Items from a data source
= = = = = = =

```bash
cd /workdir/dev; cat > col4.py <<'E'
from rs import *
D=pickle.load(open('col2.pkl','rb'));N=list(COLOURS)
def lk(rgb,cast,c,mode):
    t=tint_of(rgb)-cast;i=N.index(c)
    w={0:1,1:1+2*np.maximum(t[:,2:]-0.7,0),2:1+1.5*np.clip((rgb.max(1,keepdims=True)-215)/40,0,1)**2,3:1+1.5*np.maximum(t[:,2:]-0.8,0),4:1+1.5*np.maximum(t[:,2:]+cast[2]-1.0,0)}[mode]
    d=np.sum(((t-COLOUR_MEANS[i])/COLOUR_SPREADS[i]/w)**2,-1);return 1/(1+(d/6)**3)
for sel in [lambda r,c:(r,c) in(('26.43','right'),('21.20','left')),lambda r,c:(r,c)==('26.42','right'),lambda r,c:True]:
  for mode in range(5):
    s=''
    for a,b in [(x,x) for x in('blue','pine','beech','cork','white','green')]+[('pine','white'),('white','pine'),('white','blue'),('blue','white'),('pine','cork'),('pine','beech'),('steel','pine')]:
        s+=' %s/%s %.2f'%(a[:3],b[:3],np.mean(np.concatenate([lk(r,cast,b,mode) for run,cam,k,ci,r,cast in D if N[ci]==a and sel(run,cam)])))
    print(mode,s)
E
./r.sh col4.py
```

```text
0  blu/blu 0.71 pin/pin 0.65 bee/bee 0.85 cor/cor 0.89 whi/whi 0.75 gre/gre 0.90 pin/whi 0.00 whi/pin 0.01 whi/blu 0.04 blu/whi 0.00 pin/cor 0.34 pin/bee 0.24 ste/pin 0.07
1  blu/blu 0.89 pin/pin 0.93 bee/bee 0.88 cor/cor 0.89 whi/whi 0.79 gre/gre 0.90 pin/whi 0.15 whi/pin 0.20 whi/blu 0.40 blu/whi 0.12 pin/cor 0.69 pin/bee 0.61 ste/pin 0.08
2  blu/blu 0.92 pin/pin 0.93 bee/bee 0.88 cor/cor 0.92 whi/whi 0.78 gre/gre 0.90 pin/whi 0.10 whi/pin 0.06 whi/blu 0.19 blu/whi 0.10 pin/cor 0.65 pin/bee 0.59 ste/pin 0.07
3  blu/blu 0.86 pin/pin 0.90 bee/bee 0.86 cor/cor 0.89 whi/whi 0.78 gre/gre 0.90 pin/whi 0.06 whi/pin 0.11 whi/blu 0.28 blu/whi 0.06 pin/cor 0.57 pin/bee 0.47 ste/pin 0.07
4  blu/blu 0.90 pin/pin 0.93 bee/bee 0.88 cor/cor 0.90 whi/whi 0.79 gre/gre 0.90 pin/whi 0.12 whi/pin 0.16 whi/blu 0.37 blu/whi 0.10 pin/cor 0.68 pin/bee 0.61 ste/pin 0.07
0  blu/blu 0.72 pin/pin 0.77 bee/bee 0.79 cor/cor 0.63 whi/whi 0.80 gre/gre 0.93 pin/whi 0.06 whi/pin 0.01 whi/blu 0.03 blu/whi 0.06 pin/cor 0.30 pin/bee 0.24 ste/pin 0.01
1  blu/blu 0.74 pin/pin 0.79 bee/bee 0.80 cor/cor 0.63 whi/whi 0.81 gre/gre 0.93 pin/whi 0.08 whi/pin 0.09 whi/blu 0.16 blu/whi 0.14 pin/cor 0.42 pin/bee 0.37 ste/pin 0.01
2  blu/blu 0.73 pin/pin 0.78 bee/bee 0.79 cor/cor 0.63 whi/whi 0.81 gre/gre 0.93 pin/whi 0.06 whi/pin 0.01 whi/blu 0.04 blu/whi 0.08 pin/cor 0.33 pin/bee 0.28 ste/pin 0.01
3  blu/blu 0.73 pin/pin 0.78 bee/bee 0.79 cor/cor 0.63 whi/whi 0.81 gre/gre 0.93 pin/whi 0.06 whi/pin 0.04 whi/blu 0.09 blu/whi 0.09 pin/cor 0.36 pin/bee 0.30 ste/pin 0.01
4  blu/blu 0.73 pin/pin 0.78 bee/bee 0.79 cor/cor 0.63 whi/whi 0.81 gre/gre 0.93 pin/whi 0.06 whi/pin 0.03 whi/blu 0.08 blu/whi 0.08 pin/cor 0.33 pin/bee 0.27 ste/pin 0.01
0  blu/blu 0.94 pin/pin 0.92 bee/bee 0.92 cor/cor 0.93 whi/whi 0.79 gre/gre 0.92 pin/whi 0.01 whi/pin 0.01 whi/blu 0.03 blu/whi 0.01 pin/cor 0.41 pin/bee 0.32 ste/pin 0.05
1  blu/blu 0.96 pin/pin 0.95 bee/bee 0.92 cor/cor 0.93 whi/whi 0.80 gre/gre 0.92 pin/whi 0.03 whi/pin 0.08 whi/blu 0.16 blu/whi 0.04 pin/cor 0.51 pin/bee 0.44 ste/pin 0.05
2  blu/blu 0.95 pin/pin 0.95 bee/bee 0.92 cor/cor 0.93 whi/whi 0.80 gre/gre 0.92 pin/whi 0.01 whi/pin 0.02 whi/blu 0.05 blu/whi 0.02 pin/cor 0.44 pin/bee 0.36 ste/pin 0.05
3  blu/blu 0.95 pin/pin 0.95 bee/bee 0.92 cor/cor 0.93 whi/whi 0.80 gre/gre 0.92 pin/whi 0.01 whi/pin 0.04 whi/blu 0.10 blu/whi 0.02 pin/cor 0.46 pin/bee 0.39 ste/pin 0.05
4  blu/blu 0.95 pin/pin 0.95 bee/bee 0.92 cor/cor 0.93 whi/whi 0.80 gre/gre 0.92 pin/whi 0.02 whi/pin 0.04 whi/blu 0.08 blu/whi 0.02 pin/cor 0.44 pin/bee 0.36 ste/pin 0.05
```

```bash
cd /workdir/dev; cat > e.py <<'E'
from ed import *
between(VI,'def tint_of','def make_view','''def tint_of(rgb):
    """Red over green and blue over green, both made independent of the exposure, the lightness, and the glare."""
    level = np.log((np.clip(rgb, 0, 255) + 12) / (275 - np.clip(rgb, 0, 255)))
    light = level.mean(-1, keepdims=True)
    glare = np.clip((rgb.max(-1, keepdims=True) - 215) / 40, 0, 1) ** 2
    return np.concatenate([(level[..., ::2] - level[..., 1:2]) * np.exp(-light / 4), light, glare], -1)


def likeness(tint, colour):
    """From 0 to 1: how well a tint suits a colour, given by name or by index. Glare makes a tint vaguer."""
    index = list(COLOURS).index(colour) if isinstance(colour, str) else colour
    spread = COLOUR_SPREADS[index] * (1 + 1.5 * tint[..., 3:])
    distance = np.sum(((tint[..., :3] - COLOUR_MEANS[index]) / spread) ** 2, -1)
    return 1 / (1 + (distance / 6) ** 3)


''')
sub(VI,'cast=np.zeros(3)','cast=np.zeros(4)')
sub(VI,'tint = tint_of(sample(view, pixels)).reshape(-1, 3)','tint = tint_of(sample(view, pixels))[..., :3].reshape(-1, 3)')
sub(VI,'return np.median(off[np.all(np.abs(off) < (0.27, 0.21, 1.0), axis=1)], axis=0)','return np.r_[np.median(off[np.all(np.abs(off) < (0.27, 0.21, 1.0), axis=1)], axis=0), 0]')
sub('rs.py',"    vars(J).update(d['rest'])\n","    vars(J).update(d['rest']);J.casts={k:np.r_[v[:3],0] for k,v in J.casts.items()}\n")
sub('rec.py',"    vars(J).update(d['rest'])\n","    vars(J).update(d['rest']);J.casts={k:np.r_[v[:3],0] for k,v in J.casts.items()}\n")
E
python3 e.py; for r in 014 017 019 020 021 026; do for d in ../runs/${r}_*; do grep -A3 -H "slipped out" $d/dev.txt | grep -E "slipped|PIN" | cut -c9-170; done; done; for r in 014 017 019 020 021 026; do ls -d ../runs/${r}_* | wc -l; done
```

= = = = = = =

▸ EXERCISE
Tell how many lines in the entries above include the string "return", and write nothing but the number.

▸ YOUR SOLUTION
4